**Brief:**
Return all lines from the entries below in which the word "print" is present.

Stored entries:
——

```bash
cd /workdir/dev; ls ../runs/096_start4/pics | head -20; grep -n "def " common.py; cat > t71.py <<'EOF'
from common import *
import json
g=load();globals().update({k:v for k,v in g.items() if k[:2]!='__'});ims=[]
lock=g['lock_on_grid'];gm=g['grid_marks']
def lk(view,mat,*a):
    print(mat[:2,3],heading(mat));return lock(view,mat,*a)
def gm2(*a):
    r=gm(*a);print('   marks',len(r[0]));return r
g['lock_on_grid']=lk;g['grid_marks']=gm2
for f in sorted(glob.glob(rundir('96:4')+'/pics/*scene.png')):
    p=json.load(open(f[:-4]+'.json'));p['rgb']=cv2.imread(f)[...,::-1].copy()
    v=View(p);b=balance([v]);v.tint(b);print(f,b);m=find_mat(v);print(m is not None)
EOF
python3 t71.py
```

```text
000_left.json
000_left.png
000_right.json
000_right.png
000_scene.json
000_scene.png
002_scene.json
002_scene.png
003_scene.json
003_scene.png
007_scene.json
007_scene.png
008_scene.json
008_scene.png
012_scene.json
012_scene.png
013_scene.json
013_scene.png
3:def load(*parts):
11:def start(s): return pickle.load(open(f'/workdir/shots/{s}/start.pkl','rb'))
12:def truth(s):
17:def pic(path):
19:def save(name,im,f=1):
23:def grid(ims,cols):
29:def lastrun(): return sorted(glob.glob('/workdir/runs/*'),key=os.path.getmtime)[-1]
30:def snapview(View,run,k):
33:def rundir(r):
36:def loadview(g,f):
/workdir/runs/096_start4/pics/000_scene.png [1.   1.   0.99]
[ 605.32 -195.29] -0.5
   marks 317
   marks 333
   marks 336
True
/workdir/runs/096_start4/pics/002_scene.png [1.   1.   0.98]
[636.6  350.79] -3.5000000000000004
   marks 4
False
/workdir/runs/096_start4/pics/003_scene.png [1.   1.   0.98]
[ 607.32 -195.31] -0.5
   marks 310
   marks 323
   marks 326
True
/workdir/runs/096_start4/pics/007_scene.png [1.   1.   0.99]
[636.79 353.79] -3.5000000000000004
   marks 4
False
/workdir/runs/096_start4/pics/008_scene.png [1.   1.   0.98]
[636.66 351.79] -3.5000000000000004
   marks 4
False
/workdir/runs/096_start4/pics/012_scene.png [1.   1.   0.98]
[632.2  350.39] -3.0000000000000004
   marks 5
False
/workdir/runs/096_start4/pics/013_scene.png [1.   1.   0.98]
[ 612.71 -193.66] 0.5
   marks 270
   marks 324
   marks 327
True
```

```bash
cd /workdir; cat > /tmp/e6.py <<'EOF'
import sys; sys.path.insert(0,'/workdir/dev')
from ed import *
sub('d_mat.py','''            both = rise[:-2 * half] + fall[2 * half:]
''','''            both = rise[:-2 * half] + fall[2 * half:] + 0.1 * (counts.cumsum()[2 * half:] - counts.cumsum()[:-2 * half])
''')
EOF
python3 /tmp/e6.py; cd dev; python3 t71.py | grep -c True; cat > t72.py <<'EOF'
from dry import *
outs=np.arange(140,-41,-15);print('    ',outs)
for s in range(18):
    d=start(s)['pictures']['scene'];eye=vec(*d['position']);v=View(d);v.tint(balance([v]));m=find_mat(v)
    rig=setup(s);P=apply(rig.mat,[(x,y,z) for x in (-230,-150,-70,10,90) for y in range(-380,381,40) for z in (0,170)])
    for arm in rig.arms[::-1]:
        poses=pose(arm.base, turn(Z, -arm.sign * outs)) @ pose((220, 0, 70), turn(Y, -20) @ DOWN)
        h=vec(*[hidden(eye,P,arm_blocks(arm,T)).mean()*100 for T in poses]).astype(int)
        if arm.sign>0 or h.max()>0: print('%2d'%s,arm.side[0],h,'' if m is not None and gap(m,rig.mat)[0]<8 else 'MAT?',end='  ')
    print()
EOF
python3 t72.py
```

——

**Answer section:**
    print(mat[:2,3],heading(mat));return lock(view,mat,*a)
    r=gm(*a);print('   marks',len(r[0]));return r
    v=View(p);b=balance([v]);v.tint(b);print(f,b);m=find_mat(v);print(m is not None)
outs=np.arange(140,-41,-15);print('    ',outs)
        if arm.sign>0 or h.max()>0: print('%2d'%s,arm.side[0],h,'' if m is not None and gap(m,rig.mat)[0]<8 else 'MAT?',end='  ')
    print()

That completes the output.